Петр Сергеевич с трясущимися губами кидается в сени. Анна Сергеевна входит в столовую. Она крестится маленькими быстрыми движениями.
— Очень рад, — говорит Нелидов, входя.
И целует руку Анны Сергеевны.
Та не ожидала и растерянно отдергивает ее.
Нелидов зорко оглядывается. Залитая светом комната, блестящая скатерть на столе, заботливое убранство его — все это производит впечатление уютности и покоя. Сердце его, трепетавшее так тревожно, пока он подъезжал к таинственному дому, начинает биться ровнее.

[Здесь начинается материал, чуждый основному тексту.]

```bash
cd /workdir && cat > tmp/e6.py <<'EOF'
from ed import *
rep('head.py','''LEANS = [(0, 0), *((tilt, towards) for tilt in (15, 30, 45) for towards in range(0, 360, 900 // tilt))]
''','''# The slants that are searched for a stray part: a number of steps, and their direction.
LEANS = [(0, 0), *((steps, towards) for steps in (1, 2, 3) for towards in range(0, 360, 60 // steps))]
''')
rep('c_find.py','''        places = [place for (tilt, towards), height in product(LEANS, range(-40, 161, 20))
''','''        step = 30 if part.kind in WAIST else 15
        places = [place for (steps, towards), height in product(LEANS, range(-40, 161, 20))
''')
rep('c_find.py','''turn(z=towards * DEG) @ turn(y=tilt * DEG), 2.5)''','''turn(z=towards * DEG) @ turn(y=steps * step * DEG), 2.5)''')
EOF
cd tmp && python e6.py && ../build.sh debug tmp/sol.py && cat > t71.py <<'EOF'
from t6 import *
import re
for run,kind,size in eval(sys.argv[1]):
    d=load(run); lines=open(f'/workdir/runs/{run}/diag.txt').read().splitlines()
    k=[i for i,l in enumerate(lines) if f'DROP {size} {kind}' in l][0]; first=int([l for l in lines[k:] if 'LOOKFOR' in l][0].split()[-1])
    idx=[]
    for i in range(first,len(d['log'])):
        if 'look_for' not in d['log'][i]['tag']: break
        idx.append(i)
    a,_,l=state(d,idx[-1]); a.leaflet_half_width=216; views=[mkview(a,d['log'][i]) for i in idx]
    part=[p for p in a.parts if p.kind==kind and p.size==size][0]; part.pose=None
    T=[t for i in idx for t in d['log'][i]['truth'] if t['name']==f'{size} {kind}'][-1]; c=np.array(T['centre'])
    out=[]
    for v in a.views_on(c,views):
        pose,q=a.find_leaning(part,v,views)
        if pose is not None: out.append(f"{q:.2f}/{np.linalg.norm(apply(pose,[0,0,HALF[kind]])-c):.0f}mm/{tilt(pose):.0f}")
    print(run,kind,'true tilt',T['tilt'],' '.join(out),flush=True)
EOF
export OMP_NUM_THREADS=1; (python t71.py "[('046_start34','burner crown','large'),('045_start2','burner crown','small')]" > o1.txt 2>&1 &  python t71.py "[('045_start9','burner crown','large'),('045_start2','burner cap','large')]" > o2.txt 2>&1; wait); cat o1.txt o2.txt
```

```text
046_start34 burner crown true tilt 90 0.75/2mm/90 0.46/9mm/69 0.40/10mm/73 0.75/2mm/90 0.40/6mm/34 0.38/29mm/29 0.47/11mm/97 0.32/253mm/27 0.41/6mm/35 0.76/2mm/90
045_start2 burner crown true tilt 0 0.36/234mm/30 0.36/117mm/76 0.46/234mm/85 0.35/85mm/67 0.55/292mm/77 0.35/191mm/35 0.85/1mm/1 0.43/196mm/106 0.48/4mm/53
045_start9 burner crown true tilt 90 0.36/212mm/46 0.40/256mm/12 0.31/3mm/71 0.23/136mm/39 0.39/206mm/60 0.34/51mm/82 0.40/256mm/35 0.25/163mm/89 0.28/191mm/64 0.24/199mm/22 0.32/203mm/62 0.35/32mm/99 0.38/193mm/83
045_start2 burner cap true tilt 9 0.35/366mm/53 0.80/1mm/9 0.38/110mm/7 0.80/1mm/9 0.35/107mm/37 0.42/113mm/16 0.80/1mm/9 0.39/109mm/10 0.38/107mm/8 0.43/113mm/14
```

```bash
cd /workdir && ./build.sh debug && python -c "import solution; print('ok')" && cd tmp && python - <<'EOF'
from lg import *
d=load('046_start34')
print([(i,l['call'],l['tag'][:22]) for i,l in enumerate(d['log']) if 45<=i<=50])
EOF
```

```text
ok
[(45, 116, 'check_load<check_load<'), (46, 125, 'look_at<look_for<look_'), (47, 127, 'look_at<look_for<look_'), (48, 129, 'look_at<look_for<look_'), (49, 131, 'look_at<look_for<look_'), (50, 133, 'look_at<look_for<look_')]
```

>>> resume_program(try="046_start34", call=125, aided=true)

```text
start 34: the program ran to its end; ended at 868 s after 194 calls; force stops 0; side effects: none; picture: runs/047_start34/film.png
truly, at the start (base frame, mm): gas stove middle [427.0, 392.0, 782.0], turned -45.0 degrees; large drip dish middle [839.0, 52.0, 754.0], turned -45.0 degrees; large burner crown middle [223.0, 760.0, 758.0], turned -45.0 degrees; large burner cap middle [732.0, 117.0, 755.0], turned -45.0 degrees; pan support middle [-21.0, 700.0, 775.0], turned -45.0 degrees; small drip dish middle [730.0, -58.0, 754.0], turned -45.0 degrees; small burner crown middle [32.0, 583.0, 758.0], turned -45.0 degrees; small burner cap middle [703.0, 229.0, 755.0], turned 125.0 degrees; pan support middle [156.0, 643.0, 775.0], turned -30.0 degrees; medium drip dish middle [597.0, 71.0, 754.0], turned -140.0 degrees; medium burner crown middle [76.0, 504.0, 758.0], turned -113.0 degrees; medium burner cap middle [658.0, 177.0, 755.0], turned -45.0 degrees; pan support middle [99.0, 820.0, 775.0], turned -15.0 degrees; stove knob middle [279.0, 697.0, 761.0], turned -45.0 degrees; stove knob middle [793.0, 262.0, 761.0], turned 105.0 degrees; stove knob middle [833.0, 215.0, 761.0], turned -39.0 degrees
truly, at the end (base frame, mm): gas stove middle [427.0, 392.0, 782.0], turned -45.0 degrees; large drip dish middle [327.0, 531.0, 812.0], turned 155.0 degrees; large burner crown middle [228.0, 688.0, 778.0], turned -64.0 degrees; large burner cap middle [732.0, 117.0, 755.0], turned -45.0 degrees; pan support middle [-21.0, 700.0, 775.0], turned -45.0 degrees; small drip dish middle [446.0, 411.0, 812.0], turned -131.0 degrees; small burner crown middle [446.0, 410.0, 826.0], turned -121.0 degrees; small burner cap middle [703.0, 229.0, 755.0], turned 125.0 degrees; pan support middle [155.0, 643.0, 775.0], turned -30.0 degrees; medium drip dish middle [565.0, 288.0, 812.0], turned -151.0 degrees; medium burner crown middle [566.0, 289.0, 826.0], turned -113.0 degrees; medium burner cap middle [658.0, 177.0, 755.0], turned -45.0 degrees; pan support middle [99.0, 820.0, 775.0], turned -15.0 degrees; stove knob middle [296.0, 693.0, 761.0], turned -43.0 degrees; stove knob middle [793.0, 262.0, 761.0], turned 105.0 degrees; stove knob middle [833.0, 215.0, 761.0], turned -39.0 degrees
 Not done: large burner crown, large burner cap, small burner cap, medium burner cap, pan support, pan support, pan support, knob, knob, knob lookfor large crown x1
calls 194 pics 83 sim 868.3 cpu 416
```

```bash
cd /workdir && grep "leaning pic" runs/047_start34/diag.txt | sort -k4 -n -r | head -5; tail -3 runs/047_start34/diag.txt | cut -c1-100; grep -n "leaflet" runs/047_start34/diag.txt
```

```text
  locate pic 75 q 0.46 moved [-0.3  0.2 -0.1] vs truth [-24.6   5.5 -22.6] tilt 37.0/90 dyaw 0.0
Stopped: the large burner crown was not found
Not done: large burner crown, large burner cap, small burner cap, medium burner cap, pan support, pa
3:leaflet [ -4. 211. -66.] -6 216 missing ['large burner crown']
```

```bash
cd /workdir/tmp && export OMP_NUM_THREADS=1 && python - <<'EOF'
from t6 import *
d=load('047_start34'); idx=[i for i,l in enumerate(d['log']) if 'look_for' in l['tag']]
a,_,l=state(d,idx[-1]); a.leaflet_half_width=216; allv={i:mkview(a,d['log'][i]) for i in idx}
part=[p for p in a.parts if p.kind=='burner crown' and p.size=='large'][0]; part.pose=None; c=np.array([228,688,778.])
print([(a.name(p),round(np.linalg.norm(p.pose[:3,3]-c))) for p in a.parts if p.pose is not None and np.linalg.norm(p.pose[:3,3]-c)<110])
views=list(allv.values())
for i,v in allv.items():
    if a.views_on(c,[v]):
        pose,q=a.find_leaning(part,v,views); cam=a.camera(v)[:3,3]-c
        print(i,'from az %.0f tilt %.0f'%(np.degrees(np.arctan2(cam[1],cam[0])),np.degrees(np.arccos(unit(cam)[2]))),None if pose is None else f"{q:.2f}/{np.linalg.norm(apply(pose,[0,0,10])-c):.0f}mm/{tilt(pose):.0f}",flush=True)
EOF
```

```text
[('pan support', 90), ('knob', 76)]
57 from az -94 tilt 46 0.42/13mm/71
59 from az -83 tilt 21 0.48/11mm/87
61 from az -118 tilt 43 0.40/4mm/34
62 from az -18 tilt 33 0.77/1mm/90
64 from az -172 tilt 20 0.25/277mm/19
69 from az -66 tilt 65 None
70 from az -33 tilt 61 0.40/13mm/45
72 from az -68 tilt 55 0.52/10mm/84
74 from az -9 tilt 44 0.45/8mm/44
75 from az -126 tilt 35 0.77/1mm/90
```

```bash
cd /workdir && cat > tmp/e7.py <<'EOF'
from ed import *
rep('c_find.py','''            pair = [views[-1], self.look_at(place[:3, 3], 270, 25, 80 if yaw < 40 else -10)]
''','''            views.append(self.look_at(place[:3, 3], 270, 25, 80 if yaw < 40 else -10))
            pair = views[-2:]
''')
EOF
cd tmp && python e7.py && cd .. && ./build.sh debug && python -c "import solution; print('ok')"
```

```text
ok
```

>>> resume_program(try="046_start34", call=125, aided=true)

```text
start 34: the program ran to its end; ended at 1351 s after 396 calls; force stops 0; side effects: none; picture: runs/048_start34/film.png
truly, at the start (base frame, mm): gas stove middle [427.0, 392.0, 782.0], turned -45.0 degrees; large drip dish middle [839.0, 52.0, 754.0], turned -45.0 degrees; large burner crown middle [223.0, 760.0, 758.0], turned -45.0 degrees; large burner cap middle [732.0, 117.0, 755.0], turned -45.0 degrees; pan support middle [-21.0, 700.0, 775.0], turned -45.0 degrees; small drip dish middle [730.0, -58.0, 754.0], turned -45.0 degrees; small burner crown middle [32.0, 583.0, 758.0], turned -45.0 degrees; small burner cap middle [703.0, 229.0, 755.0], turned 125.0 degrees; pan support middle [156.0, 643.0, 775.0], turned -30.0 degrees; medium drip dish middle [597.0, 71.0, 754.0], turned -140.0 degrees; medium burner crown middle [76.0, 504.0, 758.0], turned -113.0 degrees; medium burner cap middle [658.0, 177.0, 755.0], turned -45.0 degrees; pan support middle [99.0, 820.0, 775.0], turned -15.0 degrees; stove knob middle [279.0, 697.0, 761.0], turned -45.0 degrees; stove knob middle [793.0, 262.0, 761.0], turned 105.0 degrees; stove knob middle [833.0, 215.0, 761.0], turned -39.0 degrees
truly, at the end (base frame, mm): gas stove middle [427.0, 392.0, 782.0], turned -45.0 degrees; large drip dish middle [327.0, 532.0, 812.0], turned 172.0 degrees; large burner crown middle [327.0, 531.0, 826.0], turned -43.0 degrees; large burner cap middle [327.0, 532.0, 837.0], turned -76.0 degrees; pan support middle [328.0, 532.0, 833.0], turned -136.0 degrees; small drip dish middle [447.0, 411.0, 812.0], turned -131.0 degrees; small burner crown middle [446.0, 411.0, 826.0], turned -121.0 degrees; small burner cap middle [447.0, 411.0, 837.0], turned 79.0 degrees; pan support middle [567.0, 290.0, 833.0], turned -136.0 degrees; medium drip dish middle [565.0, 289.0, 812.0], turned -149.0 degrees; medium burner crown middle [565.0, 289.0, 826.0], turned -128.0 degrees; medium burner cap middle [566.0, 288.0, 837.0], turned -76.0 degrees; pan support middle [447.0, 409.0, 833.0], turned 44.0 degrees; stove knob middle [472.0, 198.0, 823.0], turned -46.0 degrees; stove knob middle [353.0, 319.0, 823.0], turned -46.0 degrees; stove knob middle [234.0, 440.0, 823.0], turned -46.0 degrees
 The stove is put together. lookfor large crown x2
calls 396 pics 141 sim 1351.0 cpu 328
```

И какие славные, честные лица у них обоих! Немного суровое лицо у брата. Но какая застенчивая, прекрасная улыбка у этого Пети! А у сестры лицо подвижницы.
Улыбаясь сам, он садится за стол, на предложенное ему место, и берет из рук Анны Сергеевны стакан чаю. Как хорошо вздохнуть полной грудью! Он так много перестрадал за это время, вдали от Мани! От ревности и сомнений.
— Ужасная погода! — робко говорит Анна Сергеевна. — Вы далеко остановились?
— В Лоскутной. Да, после нашего юга перемена довольно ощутительная. А где… Мария Сергеевна?
— Она нездорова. Она просила вас заехать к ней потом. Вот адрес…
— Как? Разве она живет не с вами?
— Нет. У нас ей слишком тяжело, — мягко, но спокойно говорит Петр Сергеевич. — Болезнь матери требует тишины. Мы всегда старались удалить Маню из этой обстановки.